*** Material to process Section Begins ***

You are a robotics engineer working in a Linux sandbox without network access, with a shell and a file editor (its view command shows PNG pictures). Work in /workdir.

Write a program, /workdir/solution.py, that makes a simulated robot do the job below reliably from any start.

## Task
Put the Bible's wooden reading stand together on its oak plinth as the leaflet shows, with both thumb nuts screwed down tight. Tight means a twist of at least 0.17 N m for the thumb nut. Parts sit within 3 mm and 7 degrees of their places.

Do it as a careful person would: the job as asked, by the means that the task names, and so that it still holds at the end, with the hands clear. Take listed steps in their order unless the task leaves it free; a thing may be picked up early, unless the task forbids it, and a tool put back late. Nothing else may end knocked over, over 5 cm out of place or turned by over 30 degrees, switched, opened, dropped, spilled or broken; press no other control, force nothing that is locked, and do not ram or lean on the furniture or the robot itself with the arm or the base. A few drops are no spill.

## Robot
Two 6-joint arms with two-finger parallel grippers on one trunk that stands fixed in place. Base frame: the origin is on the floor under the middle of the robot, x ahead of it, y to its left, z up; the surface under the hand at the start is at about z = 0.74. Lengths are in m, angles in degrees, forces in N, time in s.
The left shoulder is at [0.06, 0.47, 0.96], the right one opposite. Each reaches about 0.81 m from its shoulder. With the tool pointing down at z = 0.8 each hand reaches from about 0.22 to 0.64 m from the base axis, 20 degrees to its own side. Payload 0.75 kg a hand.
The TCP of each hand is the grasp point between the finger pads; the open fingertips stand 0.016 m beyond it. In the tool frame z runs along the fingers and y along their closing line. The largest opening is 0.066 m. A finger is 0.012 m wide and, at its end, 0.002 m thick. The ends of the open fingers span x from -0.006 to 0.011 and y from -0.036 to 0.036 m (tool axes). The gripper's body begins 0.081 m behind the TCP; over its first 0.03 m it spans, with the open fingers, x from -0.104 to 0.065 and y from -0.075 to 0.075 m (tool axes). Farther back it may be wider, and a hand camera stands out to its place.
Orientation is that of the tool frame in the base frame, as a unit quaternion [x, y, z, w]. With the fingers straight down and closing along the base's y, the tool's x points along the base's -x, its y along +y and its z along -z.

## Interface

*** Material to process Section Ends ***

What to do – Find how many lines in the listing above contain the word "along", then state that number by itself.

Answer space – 2